A causa delle rivolte in piazza il Governo ha pavidamente scelto di assecondare i fondamentalisti e mettere in discussione la sentenza di innocenza
Sono bastati tre giorni di protesta feroce nella capitale pakistana di Islamabad, per far cedere il Governo e sospendere la scarcerazione di Asia Bibi fino a quando la sentenza di assoluzione non verrà riesaminata.
La donna, madre di cinque figli, dunque resterà ancora in carcere dopo una lotta giudiziaria e umana, lunga più di otto anni, durante i quali ha dovuto subire l’isolamento e la durezza dei carceri del suo paese, e che ha portato a minacce di morte per sé, la sua famiglia e il suo avvocato, Saif-ul-Mulook, che dopo la sentenza ha dovuto lasciare il Pakistan perché il Governo non voleva garantirne la sicurezza. Egli ha però dichiarato che continuerà a seguire Asia da lontano. «Nello scenario attuale, non è possibile per me vivere in Pakistan», ha spiegato «devo però restare vivo perché devo continuare la battaglia legale per Asia Bibi». E, sebbene anche la sua famiglia sia minacciata, ha assicurato che tornerà in Pakistan per difendere la sua cliente se l’ esercito gli garantirà sicurezza. Per l’avvocato la decisione del Governo non è stata una sorpresa anche se l’ha definita dolorosa. Il Governo, ha commentato l’avvocato, «non è stato nemmeno in grado di fare rispettare una sentenza della più alta corte del Paese» (Famiglia Cristiana).
La pressione dei radicali islamici
L’accordo raggiunto venerdì sera tra il governo pakistano e i radicali islamici che vogliono annullare la sentenza di assoluzione di Asia Bibi è “una vergogna”. Lo dichiara ad AsiaNews Kashif Hussain, scrittore e attivista, che contesta il patto siglato tra l’esecutivo di Imran Khan e i fondamentalisti del Tehreek-e-Labbaik Pakistan (TLP). L’accordo nasce con l’obiettivo di mettere fine alle manifestazioni che da giorni bloccano le maggiori città del Paese. “Non è accettabile”, continua lo scrittore, “che il gruppo islamico metta in discussione” il verdetto pronunciato dal massimo organo dello Stato. Questo è un rischio “per la stabilità dello Stato” .

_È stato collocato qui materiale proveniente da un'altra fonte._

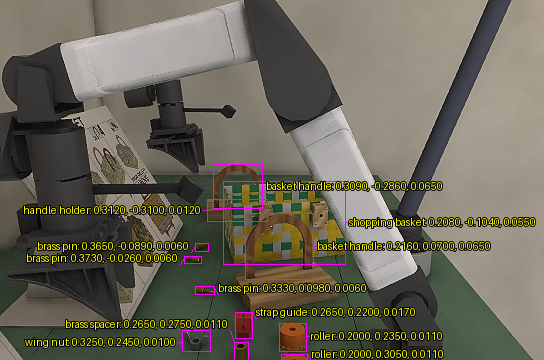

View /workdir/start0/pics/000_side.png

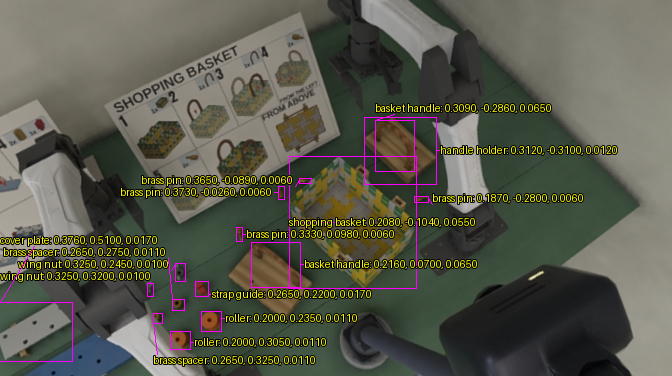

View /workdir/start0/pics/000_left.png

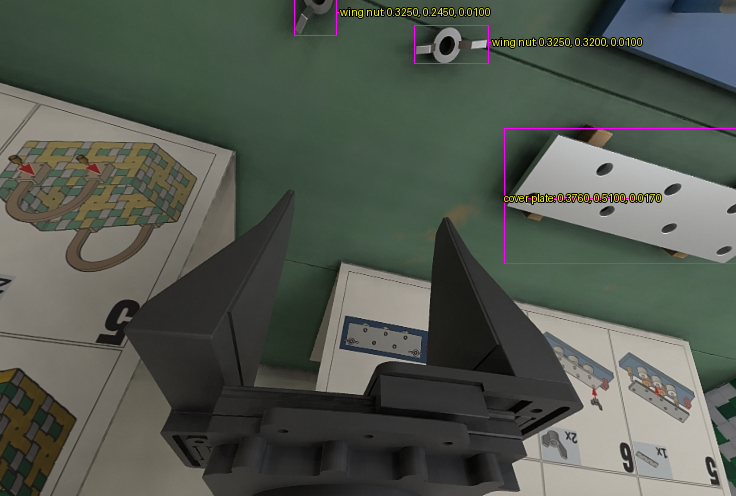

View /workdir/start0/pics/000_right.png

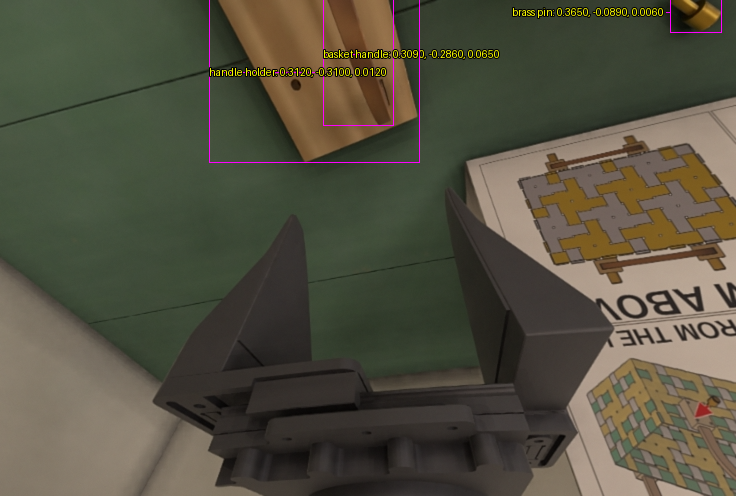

Tre giorni fa, il premier Imran Khan aveva dato l’impressione di voler reagire alla pressione del TLP, accusandoli a sua volta di offendere l’Islam, ma alla fine ha ceduto alle pressioni della piazza e così è stato invece firmato l’accordo, per mano del ministro della Giustizia del Punjab, Raja Basharat, e di Noorul Haq Qadri, ministro per gli Affari religiosi, e Pir Muhammad Afzal Qadri, leader del Tlp.
Esso – spiega Asia News – si compone di cinque punti: il nome di Asia Bibi viene inserito nella Exit Control List (Ecl), che le impedirà di allontanarsi dal Paese; il governo non si opporrà alla richiesta di revisione della sentenza di assoluzione pronunciata dalla Corte suprema; l’esecutivo dovrà risarcire le vittime delle proteste; inoltre rilascerà i manifestanti arrestati nei giorni scorsi; da parte loro, gli estremisti del Tlp si scusano se le manifestazioni hanno “offeso i sentimenti delle persone”.
Secondo l’intesa, il governo dovrà risarcire le vittime delle proteste e rilasciare i manifestanti arrestati in questi giorni. Gli islamisti hanno annunciato la fine della protesta nazionale ma avvertendo che “se l’accordo non sarà applicato, scenderanno di nuovo in strada” (Vatican News).